Quite different kettle of fish, in toto, with this here Internet where everyone may have an opportunity to individually (yet still en masse) get out of the state where you belong as a taxpayer (what? you haven’t even suspected? yes, sir, they’ll tax you and get you and fuck you without you ever noticing when and how, the state will, which you own quite a few sacred debts—if you Old Ones don’t settle the issue with a doctor on the draft medical commission, and where you’ll be used for other needs too, thanks to your citizenship).

And all of a sudden – yay! The independence breeze stirred up! The sweet word “freedom!” echoed from afar.

Yeah, o, yeah… NetScape, AltaVista – the legendary, glorious, long since forgotten names of genus-starters in the line of search engines… It’s them who paved my way to virtually visit the USA Congress Library full of the matter of fact information instead of filtered staple oatmeal broadcast by the TV news program Vremya or Mayak, the All-Union Radio Station, the bigger half of my life.

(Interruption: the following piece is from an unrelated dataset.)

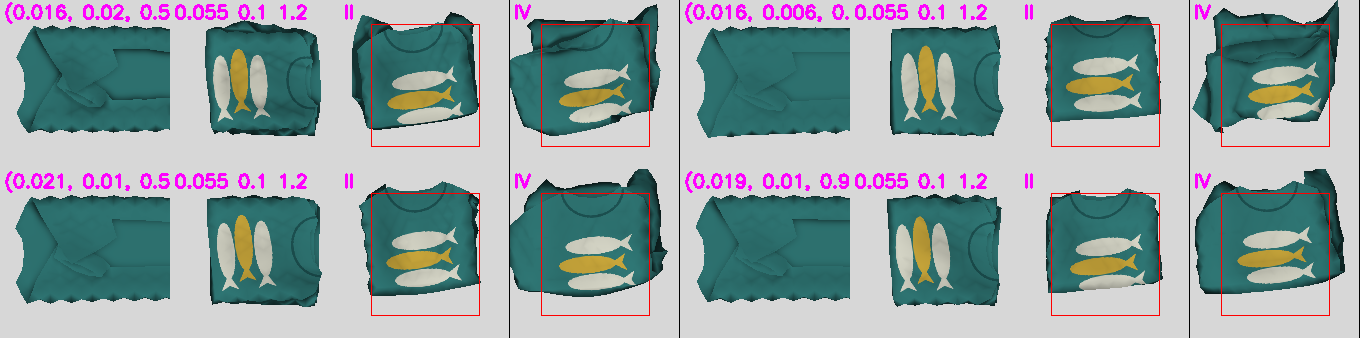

Thus flopped the mission of the “screaming” silencers in the range of short radio waves. Those crafty contraptions meant to kept the USSR citizens corralled off and hedged against the subversive influence of the outside world by the deafening crackle of the static, while the inner mass media brain-washed the Soviet people 24/7 carrying out the prophylactic mentality sterilization, and turning the population into dumb cattle. The prudent precautions did not prevent the disintegration of the Soviet Union though (whose death preceded the birth of the Internet), and now we can freely choose our own way to being formatted into shithead consumers.